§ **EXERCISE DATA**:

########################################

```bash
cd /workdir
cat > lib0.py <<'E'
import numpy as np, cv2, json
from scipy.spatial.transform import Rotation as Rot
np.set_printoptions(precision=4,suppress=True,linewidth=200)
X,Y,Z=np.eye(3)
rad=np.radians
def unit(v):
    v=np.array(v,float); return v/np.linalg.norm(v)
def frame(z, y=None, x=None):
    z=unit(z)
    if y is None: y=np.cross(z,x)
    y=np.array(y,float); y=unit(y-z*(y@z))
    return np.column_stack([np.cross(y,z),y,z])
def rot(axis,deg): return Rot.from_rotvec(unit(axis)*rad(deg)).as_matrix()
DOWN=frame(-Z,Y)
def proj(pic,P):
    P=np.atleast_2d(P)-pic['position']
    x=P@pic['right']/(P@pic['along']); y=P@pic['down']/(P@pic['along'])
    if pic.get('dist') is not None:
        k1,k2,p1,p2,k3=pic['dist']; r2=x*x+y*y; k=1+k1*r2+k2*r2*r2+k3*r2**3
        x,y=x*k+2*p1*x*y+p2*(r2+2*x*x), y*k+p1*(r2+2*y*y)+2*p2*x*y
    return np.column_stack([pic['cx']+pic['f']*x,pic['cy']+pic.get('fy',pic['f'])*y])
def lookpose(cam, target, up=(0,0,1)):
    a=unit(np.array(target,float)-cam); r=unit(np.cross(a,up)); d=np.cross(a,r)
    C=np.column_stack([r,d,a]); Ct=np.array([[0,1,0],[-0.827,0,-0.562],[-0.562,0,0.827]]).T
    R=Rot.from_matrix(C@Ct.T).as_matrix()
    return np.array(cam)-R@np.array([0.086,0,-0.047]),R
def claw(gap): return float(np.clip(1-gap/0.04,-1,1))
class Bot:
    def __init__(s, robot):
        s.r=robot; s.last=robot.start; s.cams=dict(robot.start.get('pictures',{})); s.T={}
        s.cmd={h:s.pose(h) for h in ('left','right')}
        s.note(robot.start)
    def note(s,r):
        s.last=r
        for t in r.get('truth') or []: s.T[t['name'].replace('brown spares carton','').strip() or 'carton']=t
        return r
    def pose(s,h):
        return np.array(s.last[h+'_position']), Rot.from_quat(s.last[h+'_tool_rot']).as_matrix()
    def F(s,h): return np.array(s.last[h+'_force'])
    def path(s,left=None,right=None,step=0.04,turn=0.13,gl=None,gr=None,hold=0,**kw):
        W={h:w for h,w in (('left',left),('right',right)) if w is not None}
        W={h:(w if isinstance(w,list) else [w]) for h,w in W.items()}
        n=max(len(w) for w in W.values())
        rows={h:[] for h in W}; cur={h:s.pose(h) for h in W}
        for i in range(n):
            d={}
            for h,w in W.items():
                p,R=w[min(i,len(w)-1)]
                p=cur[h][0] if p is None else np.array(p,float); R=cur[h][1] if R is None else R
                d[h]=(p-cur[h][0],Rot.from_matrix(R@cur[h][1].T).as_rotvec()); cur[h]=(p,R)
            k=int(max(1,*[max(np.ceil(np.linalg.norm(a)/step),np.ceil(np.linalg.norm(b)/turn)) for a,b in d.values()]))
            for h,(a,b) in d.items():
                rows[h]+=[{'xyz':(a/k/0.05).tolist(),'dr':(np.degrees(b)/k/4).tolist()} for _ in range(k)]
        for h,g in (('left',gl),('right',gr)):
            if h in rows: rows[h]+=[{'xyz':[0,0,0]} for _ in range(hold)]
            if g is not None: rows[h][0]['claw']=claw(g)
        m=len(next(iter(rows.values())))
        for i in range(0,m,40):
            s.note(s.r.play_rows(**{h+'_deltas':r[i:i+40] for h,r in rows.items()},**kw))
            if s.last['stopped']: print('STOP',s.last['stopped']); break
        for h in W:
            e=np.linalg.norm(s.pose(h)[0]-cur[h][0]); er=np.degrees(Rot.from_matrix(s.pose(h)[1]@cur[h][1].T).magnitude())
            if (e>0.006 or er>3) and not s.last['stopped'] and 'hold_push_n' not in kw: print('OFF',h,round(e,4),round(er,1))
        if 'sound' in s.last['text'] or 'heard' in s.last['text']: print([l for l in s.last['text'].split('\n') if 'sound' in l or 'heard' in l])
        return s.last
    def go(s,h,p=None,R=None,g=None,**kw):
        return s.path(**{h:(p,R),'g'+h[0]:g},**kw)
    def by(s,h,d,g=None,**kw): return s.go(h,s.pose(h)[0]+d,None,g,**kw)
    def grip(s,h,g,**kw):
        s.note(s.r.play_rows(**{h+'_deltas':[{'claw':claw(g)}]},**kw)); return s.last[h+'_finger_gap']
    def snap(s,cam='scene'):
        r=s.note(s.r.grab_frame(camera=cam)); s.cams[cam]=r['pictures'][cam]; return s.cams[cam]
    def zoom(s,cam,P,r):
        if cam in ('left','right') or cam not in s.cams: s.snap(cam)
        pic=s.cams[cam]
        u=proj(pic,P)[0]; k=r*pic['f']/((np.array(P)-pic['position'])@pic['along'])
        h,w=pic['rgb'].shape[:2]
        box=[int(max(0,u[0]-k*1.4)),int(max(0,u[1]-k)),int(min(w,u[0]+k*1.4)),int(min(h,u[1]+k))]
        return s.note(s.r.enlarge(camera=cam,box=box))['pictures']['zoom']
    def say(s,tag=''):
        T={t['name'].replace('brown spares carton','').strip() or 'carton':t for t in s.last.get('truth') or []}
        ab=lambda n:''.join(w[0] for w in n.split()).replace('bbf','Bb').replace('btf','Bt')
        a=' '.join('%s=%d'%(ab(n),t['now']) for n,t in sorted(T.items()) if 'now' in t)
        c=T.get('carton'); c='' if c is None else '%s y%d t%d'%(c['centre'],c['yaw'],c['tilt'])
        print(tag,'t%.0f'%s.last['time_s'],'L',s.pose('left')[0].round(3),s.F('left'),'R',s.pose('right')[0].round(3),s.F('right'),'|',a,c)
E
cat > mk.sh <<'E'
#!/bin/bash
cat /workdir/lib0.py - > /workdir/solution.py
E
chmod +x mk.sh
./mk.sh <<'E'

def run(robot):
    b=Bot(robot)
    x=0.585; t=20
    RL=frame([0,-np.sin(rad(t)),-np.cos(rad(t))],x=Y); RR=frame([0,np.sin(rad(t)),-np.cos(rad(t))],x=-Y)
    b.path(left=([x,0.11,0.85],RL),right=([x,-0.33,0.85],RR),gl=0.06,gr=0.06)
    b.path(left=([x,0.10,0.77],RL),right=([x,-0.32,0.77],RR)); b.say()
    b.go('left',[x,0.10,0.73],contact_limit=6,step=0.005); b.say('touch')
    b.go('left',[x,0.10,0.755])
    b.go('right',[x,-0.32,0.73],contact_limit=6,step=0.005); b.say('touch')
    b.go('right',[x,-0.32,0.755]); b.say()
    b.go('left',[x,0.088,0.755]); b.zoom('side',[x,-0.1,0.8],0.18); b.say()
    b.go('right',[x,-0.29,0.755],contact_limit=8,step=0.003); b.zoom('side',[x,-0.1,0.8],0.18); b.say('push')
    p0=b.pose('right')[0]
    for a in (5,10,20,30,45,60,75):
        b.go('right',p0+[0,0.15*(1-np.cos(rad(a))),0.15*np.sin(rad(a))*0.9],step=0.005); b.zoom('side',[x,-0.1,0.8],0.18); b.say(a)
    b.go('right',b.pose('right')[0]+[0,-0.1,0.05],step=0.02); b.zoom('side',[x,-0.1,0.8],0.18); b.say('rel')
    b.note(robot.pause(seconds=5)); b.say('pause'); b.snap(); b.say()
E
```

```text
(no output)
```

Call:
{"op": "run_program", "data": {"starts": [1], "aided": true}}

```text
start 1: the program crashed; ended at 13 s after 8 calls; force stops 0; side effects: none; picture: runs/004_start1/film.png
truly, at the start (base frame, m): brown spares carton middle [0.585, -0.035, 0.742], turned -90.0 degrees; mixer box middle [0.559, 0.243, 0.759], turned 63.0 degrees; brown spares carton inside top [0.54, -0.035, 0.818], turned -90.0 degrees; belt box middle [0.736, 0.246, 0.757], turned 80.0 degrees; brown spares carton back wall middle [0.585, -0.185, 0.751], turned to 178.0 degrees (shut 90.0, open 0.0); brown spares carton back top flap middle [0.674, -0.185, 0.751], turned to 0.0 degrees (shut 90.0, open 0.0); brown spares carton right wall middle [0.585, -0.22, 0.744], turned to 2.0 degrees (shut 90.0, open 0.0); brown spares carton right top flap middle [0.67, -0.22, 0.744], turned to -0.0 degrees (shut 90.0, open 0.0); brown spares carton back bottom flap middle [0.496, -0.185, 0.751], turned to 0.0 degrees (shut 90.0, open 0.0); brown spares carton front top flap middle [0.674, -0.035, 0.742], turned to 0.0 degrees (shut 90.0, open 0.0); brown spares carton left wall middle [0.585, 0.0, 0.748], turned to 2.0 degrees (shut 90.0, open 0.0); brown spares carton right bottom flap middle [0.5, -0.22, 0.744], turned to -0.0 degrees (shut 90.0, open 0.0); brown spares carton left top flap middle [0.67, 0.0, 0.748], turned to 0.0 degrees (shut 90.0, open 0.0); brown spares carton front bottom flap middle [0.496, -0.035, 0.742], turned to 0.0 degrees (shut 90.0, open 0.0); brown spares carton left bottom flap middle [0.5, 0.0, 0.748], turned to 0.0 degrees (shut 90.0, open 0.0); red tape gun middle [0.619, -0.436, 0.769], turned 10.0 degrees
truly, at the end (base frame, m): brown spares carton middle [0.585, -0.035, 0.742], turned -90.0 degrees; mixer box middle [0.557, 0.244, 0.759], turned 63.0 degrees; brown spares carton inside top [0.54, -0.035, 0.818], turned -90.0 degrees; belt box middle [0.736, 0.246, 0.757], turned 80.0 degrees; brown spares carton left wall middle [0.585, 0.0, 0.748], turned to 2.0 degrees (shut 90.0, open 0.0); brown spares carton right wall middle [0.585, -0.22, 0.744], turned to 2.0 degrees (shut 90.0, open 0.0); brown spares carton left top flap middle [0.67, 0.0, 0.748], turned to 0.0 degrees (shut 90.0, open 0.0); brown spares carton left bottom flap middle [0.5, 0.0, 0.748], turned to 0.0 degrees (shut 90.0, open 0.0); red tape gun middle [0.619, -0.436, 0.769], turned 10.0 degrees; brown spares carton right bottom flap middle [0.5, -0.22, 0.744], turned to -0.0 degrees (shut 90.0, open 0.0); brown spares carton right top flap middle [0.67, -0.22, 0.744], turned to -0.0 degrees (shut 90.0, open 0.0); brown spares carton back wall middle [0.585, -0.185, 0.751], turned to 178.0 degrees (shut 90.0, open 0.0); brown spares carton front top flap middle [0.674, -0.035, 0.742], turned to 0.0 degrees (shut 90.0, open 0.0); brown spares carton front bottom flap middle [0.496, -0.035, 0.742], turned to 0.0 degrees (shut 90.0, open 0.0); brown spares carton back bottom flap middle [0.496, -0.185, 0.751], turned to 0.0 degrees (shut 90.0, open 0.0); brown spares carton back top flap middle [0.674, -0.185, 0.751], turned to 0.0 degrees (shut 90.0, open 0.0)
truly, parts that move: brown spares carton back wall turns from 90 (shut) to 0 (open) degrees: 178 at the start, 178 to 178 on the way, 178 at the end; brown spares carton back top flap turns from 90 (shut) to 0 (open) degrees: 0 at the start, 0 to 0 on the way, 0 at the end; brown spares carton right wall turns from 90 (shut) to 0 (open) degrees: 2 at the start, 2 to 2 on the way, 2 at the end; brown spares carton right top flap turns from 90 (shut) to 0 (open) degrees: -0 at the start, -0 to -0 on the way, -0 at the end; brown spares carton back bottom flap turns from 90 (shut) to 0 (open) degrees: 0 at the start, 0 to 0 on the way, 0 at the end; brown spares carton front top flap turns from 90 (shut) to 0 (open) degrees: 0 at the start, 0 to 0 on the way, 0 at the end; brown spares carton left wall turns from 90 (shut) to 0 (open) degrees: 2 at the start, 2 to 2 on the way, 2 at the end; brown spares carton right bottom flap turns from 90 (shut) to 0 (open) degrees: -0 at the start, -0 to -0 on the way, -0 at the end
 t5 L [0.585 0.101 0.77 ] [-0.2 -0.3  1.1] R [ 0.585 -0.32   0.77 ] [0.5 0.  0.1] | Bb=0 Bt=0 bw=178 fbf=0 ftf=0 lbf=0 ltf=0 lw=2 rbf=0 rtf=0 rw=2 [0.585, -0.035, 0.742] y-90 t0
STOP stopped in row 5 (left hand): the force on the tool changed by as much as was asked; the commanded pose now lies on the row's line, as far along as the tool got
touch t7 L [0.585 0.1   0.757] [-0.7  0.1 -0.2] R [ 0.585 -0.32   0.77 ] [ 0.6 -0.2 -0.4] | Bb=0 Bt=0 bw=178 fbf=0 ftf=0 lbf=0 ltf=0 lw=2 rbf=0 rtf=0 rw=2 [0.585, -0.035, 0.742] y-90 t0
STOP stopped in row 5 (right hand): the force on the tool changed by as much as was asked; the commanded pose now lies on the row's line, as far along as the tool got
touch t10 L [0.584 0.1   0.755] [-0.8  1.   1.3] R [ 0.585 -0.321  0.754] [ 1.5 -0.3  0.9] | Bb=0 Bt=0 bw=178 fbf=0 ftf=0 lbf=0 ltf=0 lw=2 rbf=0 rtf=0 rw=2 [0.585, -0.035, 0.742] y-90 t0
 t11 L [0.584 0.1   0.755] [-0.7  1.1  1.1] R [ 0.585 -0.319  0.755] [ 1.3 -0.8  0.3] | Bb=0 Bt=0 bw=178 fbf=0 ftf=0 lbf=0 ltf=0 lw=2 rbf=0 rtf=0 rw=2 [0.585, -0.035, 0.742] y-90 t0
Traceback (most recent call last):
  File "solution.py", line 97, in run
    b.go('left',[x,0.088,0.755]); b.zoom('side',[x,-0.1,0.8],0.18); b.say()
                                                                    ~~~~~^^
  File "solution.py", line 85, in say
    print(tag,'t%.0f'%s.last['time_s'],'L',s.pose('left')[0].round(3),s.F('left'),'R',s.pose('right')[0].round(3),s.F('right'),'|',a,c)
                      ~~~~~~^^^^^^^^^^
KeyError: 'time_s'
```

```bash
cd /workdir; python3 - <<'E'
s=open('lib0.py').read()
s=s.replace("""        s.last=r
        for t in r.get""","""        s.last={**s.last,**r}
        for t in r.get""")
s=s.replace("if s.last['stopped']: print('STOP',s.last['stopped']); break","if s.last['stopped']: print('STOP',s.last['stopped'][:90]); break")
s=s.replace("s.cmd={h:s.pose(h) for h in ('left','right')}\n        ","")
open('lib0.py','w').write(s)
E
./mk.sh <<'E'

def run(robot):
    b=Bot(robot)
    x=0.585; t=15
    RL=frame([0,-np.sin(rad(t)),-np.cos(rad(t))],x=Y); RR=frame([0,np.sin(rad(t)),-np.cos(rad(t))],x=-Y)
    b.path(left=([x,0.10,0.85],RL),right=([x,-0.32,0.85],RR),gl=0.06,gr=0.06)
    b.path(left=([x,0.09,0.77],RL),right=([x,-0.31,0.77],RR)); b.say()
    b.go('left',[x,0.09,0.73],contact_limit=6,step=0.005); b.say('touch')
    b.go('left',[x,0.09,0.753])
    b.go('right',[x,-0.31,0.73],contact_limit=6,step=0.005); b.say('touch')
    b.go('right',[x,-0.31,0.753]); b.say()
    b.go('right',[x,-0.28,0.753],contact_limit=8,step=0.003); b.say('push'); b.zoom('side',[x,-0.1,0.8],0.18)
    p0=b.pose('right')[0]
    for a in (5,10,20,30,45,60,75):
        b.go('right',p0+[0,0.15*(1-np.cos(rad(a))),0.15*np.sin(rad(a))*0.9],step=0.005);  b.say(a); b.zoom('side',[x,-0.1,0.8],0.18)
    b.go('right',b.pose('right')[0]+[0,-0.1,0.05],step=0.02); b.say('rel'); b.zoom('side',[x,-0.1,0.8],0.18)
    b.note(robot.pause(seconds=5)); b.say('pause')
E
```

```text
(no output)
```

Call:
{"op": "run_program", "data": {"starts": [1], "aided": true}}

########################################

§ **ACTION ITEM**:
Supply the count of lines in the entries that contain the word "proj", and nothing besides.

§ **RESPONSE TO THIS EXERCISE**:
2